Explanatory Note:  This Form 8-K/A is being filed by Allied American Steel Corp., formerly known as Royal Union Holding Corporation, to revise the disclosure in Item 8.01 to reflect that the record date for the 18-for-1 forward stock split will be the close of business on May 19, 2011.
 
Item 1.01        Entry into a Material Definitive Agreement.
 
On April 28, 2011 Royal Union Holding Corporation, a Nevada corporation (the "Company"), entered into an Agreement and Plan of Merger (the "Merger Agreement") pursuant to which the Company merged with its wholly owned subsidiary, Allied American Steel Corp., a Nevada corporation with no material operations ("Merger Sub" and such merger transaction, the "Merger"). Upon the consummation of the Merger, the separate existence of Merger Sub ceased and shareholders of the Company became shareholders of the surviving company named Allied American Steel Corp.
 
As permitted by Chapter 92A.180 of Nevada Revised Statutes, the sole purpose of the Merger was to effect a change of the Company's name.
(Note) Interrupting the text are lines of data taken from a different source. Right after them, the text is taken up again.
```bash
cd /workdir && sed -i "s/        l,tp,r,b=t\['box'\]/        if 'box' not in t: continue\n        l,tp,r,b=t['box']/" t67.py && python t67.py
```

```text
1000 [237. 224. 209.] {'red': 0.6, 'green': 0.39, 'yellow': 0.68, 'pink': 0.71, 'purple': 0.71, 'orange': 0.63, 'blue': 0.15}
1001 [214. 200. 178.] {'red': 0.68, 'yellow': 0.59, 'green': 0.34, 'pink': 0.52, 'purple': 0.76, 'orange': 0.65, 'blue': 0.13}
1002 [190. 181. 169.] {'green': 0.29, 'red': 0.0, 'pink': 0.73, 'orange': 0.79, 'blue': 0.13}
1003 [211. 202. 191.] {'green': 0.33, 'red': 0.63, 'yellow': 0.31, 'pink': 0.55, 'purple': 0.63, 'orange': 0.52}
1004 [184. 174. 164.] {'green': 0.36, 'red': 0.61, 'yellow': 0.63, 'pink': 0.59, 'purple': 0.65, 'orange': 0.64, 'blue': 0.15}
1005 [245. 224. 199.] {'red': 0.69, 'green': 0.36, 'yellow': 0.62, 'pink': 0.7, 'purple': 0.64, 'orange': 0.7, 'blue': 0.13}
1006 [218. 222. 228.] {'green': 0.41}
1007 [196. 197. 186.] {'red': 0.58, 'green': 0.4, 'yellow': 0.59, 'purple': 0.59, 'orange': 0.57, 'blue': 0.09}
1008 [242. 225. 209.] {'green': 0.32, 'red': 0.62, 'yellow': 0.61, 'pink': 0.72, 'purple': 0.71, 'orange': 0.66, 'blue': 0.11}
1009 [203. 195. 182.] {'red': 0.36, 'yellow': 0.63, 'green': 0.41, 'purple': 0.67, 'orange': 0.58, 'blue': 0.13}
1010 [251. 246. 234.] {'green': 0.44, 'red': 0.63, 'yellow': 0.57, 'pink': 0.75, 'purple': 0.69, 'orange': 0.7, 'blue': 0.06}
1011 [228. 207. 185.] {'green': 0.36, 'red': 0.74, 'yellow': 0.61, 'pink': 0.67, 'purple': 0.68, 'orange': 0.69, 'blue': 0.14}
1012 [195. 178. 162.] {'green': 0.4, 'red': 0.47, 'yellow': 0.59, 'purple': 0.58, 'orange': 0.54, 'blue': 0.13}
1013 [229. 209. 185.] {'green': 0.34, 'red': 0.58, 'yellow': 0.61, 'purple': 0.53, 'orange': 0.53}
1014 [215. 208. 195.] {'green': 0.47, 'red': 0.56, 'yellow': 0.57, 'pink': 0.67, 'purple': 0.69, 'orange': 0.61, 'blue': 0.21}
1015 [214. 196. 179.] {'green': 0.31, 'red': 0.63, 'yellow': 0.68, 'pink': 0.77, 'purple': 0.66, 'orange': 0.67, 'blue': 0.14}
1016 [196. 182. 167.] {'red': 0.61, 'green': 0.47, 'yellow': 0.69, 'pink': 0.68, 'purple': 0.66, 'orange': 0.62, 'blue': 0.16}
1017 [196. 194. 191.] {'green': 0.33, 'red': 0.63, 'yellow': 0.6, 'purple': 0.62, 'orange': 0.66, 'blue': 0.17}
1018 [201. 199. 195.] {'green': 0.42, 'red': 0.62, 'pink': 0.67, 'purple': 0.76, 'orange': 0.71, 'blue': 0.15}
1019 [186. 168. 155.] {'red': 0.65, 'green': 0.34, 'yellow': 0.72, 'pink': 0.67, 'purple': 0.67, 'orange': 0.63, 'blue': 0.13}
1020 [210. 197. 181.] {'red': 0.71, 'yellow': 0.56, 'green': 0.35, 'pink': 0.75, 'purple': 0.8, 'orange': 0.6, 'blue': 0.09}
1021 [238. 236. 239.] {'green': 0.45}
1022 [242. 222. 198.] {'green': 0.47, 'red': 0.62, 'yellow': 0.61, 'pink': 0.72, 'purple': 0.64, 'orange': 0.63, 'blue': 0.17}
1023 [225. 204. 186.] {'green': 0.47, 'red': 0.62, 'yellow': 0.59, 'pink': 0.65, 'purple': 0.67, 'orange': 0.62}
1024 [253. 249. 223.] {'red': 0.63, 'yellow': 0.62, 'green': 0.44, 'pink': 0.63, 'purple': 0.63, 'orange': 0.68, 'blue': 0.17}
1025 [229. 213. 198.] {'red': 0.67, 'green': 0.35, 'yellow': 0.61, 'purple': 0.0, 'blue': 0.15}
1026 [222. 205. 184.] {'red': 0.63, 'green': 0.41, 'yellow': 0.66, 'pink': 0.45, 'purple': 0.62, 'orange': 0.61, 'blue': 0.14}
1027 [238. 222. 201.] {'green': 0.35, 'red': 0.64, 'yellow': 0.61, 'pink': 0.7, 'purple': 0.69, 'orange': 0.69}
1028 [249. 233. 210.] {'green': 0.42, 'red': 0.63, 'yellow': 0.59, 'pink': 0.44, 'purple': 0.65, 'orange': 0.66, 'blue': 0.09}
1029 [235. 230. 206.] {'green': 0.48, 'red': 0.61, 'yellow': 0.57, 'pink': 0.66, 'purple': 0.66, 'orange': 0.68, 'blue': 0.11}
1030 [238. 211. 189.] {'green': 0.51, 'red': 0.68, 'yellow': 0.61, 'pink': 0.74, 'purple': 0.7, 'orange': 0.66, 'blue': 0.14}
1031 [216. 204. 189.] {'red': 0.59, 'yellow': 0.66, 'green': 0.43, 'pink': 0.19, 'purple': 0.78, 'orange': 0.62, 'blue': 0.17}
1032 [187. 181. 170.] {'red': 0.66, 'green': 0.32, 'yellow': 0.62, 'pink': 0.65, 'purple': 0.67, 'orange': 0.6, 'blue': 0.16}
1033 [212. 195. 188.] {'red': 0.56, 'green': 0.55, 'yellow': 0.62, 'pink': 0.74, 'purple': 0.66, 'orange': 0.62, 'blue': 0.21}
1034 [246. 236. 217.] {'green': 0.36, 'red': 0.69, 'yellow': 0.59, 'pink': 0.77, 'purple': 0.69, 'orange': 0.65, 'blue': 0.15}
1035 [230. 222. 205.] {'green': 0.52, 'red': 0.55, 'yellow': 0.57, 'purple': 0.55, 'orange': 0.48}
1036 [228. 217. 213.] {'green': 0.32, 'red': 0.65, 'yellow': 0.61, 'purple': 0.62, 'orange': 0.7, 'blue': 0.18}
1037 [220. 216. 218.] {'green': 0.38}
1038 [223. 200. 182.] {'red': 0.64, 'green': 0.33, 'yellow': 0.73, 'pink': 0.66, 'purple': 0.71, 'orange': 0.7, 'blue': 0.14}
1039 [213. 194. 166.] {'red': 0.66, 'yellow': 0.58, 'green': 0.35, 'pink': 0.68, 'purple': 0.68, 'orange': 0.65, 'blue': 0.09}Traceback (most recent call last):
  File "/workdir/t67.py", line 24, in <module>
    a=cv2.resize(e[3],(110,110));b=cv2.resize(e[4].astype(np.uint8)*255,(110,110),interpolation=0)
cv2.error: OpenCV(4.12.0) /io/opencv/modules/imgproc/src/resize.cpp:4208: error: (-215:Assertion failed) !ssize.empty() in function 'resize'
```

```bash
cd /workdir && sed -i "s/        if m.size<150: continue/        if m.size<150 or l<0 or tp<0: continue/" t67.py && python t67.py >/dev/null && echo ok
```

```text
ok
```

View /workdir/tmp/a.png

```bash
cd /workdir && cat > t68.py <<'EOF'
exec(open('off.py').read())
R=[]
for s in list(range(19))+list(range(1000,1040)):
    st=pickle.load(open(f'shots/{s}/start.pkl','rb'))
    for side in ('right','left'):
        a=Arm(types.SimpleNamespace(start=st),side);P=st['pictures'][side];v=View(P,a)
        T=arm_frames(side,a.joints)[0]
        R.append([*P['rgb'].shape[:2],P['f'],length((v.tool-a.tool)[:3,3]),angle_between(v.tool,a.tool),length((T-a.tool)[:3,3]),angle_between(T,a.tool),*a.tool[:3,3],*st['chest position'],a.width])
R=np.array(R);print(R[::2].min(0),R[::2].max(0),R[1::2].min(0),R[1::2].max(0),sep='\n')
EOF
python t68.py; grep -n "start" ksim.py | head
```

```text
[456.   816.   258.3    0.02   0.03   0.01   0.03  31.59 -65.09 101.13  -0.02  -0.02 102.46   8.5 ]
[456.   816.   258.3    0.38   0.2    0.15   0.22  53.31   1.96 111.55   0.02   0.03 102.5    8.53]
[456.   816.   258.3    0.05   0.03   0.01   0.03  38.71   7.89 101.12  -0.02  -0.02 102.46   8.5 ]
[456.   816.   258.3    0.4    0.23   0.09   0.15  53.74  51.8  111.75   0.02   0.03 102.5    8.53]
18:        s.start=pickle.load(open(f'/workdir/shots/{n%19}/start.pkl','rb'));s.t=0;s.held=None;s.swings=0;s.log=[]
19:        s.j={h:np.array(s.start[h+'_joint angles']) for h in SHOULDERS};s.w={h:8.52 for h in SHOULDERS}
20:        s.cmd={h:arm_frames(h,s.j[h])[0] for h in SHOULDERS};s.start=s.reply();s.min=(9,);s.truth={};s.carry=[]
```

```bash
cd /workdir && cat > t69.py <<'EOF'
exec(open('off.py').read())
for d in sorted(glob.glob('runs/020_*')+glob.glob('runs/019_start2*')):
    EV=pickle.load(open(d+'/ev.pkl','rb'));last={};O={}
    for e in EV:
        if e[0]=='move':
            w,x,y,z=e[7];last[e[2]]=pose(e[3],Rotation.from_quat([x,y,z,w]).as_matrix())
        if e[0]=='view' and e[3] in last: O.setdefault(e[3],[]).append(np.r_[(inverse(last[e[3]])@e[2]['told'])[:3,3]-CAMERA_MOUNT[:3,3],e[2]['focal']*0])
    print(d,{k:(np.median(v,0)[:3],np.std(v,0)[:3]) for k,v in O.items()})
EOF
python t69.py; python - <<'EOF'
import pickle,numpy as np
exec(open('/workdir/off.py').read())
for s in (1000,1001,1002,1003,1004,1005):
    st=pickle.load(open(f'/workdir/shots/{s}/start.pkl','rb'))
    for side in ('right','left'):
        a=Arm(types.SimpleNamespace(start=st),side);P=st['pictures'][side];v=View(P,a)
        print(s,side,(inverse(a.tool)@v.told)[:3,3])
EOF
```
Upon the filing of Articles of Merger (the "Articles of Merger") with the Secretary of State of Nevada on April 28, 2011 to effect the Merger, the Company's Articles of Incorporation were deemed amended to reflect the change in the Company's corporate name.
 
A copy of the Articles of Merger as filed with the Secretary of State of Nevada on April 28, 2011 is attached as Exhibit 2.1. A copy of the Merger Agreement dated April 28, 2011 is attached as Exhibit 2.2
 
The Company's common stock will temporarily remain listed for quotation on OTC Markets and the OTC Bulletin Board under the current symbol “RUHC” until new a symbol is assigned by Financial Industry Regulatory Authority, Inc. (FINRA). The Company will publicly announce the new trading symbol when assigned by FINRA and the effective date of the symbol change.
 
We have changed our name to “Allied American Steel Corp.” to reflect a name which recognizes our new business which is focused on the discovery and production of iron ore resources and titanium dioxide resources.
 
Item 5.03        Amendments to Articles of Incorporation or Bylaws; Changes in Fiscal Year.
 
See Item 1.01 above.
 
Item 8.01        Other Events.
 
See Item 1.01 above.
 
On April 27, 2011, our Board of Directors declared an 18-for-1forward split of our common stock, in the form of a stock dividend (the “Stock Split”).  The record date for the stock dividend will be the close of business on May 19, 2011. In connection therewith, Company shareholders as of the close of business on May 19, 2011 will receive an additional 17 shares of our common stock for each share of our common stock held by them.
 
Item 9.01        Financial Statements and Exhibits.
 
See Exhibit Index.
 
 
 

 
 
SIGNATURES

Pursuant to the requirements of the Securities Exchange Act of 1934, as amended, the registrant has duly caused this report to be signed on its behalf by the undersigned hereunto duly authorized.
 
 
ALLIED AMERICAN STEEL CORP.
     
Dated: May 13, 2011
By:
/s/ Jes Black
   
Name: Jes Black
   
Title: President and Chief Executive Officer
     
 
 
 

 

Exhibit Index

Exhibit No.
 
Description
     
2.1
 
Articles of Merger as filed with the Nevada Secretary of State on April 28, 2011
     
2.2
 
Agreement and Plan of Merger, dated April 28, 2011, by and between Royal Union Holding Corporation and Allied American Steel Corp.